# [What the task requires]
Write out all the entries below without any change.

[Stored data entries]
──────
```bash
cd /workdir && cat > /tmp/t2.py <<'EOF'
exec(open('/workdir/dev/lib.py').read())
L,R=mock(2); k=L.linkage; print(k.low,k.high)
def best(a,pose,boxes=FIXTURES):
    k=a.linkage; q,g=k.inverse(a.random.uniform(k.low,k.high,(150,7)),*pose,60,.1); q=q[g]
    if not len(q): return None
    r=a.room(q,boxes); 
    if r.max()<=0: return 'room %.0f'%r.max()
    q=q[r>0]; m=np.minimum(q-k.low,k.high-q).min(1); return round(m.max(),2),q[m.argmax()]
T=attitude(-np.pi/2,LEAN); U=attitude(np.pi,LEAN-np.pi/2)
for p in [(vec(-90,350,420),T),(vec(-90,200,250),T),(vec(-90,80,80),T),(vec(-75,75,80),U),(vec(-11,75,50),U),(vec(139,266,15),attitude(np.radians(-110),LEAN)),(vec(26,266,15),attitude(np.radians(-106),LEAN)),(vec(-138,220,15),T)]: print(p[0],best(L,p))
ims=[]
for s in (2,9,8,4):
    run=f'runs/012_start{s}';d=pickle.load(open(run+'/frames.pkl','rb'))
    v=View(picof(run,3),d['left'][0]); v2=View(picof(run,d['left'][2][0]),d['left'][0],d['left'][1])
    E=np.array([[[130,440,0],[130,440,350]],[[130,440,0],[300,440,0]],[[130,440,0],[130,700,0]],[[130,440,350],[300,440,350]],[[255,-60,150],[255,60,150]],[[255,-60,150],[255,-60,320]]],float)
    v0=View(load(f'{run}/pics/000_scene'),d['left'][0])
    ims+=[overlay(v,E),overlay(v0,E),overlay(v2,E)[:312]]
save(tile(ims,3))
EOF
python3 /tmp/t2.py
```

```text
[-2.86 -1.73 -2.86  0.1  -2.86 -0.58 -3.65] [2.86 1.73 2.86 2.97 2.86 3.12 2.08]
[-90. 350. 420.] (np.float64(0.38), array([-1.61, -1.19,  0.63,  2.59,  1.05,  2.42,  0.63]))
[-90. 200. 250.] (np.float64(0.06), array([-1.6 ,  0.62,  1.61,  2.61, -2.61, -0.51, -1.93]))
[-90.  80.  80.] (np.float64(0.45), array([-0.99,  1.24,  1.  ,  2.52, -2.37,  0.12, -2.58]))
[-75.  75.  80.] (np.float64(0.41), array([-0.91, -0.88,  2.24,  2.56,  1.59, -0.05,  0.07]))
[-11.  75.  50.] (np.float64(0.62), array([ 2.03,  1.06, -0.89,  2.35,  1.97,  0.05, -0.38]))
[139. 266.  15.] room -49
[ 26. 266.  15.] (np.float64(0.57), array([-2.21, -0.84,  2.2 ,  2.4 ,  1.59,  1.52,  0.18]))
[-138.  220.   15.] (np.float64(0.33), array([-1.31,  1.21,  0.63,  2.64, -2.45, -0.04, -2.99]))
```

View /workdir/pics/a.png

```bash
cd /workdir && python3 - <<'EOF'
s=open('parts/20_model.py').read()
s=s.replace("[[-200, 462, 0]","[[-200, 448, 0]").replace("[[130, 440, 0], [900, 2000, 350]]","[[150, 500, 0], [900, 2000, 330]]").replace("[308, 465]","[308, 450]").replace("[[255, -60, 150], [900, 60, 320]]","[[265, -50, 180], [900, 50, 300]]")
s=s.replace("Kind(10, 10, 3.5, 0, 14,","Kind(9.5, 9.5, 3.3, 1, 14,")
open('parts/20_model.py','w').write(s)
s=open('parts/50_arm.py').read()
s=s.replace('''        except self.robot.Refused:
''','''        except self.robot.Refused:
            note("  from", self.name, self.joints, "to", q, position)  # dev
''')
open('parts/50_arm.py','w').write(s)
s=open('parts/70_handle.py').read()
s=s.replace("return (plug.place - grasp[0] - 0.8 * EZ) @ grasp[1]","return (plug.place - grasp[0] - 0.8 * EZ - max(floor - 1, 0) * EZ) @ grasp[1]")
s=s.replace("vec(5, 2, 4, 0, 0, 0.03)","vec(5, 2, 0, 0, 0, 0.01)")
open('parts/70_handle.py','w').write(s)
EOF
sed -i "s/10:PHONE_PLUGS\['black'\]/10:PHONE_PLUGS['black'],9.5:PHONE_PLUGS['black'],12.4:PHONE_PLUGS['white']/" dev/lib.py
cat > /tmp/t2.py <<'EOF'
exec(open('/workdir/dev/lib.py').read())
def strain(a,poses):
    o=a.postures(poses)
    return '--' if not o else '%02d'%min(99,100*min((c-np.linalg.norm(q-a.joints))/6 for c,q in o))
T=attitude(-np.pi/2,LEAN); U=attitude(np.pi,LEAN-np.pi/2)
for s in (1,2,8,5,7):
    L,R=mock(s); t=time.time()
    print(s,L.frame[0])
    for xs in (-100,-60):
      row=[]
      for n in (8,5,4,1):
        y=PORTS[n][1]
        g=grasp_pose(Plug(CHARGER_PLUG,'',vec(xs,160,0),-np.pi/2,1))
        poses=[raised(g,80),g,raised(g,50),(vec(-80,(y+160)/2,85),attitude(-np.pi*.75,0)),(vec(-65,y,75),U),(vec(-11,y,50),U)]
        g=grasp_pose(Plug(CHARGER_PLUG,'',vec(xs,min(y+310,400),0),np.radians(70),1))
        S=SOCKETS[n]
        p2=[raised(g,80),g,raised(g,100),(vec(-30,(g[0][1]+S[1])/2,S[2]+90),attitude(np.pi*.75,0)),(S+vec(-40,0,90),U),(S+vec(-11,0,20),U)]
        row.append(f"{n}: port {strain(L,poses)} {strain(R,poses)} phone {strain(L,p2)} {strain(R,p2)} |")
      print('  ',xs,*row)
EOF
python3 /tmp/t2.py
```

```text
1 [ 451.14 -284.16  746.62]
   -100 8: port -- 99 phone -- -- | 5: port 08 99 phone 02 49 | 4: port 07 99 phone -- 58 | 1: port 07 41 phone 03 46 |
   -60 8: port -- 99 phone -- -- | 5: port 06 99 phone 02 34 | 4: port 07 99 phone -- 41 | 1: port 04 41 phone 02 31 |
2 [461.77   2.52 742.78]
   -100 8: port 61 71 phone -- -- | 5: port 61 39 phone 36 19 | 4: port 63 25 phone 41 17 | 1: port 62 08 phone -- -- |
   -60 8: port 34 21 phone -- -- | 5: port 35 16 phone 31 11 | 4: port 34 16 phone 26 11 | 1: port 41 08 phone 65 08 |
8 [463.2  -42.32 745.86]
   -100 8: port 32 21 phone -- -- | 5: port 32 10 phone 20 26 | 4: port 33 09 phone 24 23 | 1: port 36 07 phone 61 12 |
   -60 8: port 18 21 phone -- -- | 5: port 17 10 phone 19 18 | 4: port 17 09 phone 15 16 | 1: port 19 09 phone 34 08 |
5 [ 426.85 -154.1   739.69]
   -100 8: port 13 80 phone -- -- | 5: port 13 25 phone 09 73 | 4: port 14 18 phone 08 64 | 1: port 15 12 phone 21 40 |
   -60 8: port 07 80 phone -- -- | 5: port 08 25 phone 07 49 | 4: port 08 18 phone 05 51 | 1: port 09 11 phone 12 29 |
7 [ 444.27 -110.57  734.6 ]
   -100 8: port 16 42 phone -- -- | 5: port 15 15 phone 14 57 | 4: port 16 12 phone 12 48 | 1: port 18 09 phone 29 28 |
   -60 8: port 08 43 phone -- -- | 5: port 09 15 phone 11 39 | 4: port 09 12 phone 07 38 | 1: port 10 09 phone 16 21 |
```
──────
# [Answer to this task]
```bash
cd /workdir && cat > /tmp/t2.py <<'EOF'
exec(open('/workdir/dev/lib.py').read())
L,R=mock(2); k=L.linkage; print(k.low,k.high)
def best(a,pose,boxes=FIXTURES):
    k=a.linkage; q,g=k.inverse(a.random.uniform(k.low,k.high,(150,7)),*pose,60,.1); q=q[g]
    if not len(q): return None
    r=a.room(q,boxes); 
    if r.max()<=0: return 'room %.0f'%r.max()
    q=q[r>0]; m=np.minimum(q-k.low,k.high-q).min(1); return round(m.max(),2),q[m.argmax()]
T=attitude(-np.pi/2,LEAN); U=attitude(np.pi,LEAN-np.pi/2)
for p in [(vec(-90,350,420),T),(vec(-90,200,250),T),(vec(-90,80,80),T),(vec(-75,75,80),U),(vec(-11,75,50),U),(vec(139,266,15),attitude(np.radians(-110),LEAN)),(vec(26,266,15),attitude(np.radians(-106),LEAN)),(vec(-138,220,15),T)]: print(p[0],best(L,p))
ims=[]
for s in (2,9,8,4):
    run=f'runs/012_start{s}';d=pickle.load(open(run+'/frames.pkl','rb'))
    v=View(picof(run,3),d['left'][0]); v2=View(picof(run,d['left'][2][0]),d['left'][0],d['left'][1])
    E=np.array([[[130,440,0],[130,440,350]],[[130,440,0],[300,440,0]],[[130,440,0],[130,700,0]],[[130,440,350],[300,440,350]],[[255,-60,150],[255,60,150]],[[255,-60,150],[255,-60,320]]],float)
    v0=View(load(f'{run}/pics/000_scene'),d['left'][0])
    ims+=[overlay(v,E),overlay(v0,E),overlay(v2,E)[:312]]
save(tile(ims,3))
EOF
python3 /tmp/t2.py
```

```text
[-2.86 -1.73 -2.86  0.1  -2.86 -0.58 -3.65] [2.86 1.73 2.86 2.97 2.86 3.12 2.08]
[-90. 350. 420.] (np.float64(0.38), array([-1.61, -1.19,  0.63,  2.59,  1.05,  2.42,  0.63]))
[-90. 200. 250.] (np.float64(0.06), array([-1.6 ,  0.62,  1.61,  2.61, -2.61, -0.51, -1.93]))
[-90.  80.  80.] (np.float64(0.45), array([-0.99,  1.24,  1.  ,  2.52, -2.37,  0.12, -2.58]))
[-75.  75.  80.] (np.float64(0.41), array([-0.91, -0.88,  2.24,  2.56,  1.59, -0.05,  0.07]))
[-11.  75.  50.] (np.float64(0.62), array([ 2.03,  1.06, -0.89,  2.35,  1.97,  0.05, -0.38]))
[139. 266.  15.] room -49
[ 26. 266.  15.] (np.float64(0.57), array([-2.21, -0.84,  2.2 ,  2.4 ,  1.59,  1.52,  0.18]))
[-138.  220.   15.] (np.float64(0.33), array([-1.31,  1.21,  0.63,  2.64, -2.45, -0.04, -2.99]))
```

View /workdir/pics/a.png

```bash
cd /workdir && python3 - <<'EOF'
s=open('parts/20_model.py').read()
s=s.replace("[[-200, 462, 0]","[[-200, 448, 0]").replace("[[130, 440, 0], [900, 2000, 350]]","[[150, 500, 0], [900, 2000, 330]]").replace("[308, 465]","[308, 450]").replace("[[255, -60, 150], [900, 60, 320]]","[[265, -50, 180], [900, 50, 300]]")
s=s.replace("Kind(10, 10, 3.5, 0, 14,","Kind(9.5, 9.5, 3.3, 1, 14,")
open('parts/20_model.py','w').write(s)
s=open('parts/50_arm.py').read()
s=s.replace('''        except self.robot.Refused:
''','''        except self.robot.Refused:
            note("  from", self.name, self.joints, "to", q, position)  # dev
''')
open('parts/50_arm.py','w').write(s)
s=open('parts/70_handle.py').read()
s=s.replace("return (plug.place - grasp[0] - 0.8 * EZ) @ grasp[1]","return (plug.place - grasp[0] - 0.8 * EZ - max(floor - 1, 0) * EZ) @ grasp[1]")
s=s.replace("vec(5, 2, 4, 0, 0, 0.03)","vec(5, 2, 0, 0, 0, 0.01)")
open('parts/70_handle.py','w').write(s)
EOF
sed -i "s/10:PHONE_PLUGS\['black'\]/10:PHONE_PLUGS['black'],9.5:PHONE_PLUGS['black'],12.4:PHONE_PLUGS['white']/" dev/lib.py
cat > /tmp/t2.py <<'EOF'
exec(open('/workdir/dev/lib.py').read())
def strain(a,poses):
    o=a.postures(poses)
    return '--' if not o else '%02d'%min(99,100*min((c-np.linalg.norm(q-a.joints))/6 for c,q in o))
T=attitude(-np.pi/2,LEAN); U=attitude(np.pi,LEAN-np.pi/2)
for s in (1,2,8,5,7):
    L,R=mock(s); t=time.time()
    print(s,L.frame[0])
    for xs in (-100,-60):
      row=[]
      for n in (8,5,4,1):
        y=PORTS[n][1]
        g=grasp_pose(Plug(CHARGER_PLUG,'',vec(xs,160,0),-np.pi/2,1))
        poses=[raised(g,80),g,raised(g,50),(vec(-80,(y+160)/2,85),attitude(-np.pi*.75,0)),(vec(-65,y,75),U),(vec(-11,y,50),U)]
        g=grasp_pose(Plug(CHARGER_PLUG,'',vec(xs,min(y+310,400),0),np.radians(70),1))
        S=SOCKETS[n]
        p2=[raised(g,80),g,raised(g,100),(vec(-30,(g[0][1]+S[1])/2,S[2]+90),attitude(np.pi*.75,0)),(S+vec(-40,0,90),U),(S+vec(-11,0,20),U)]
        row.append(f"{n}: port {strain(L,poses)} {strain(R,poses)} phone {strain(L,p2)} {strain(R,p2)} |")
      print('  ',xs,*row)
EOF
python3 /tmp/t2.py
```

```text
1 [ 451.14 -284.16  746.62]
   -100 8: port -- 99 phone -- -- | 5: port 08 99 phone 02 49 | 4: port 07 99 phone -- 58 | 1: port 07 41 phone 03 46 |
   -60 8: port -- 99 phone -- -- | 5: port 06 99 phone 02 34 | 4: port 07 99 phone -- 41 | 1: port 04 41 phone 02 31 |
2 [461.77   2.52 742.78]
   -100 8: port 61 71 phone -- -- | 5: port 61 39 phone 36 19 | 4: port 63 25 phone 41 17 | 1: port 62 08 phone -- -- |
   -60 8: port 34 21 phone -- -- | 5: port 35 16 phone 31 11 | 4: port 34 16 phone 26 11 | 1: port 41 08 phone 65 08 |
8 [463.2  -42.32 745.86]
   -100 8: port 32 21 phone -- -- | 5: port 32 10 phone 20 26 | 4: port 33 09 phone 24 23 | 1: port 36 07 phone 61 12 |
   -60 8: port 18 21 phone -- -- | 5: port 17 10 phone 19 18 | 4: port 17 09 phone 15 16 | 1: port 19 09 phone 34 08 |
5 [ 426.85 -154.1   739.69]
   -100 8: port 13 80 phone -- -- | 5: port 13 25 phone 09 73 | 4: port 14 18 phone 08 64 | 1: port 15 12 phone 21 40 |
   -60 8: port 07 80 phone -- -- | 5: port 08 25 phone 07 49 | 4: port 08 18 phone 05 51 | 1: port 09 11 phone 12 29 |
7 [ 444.27 -110.57  734.6 ]
   -100 8: port 16 42 phone -- -- | 5: port 15 15 phone 14 57 | 4: port 16 12 phone 12 48 | 1: port 18 09 phone 29 28 |
   -60 8: port 08 43 phone -- -- | 5: port 09 15 phone 11 39 | 4: port 09 12 phone 07 38 | 1: port 10 09 phone 16 21 |
```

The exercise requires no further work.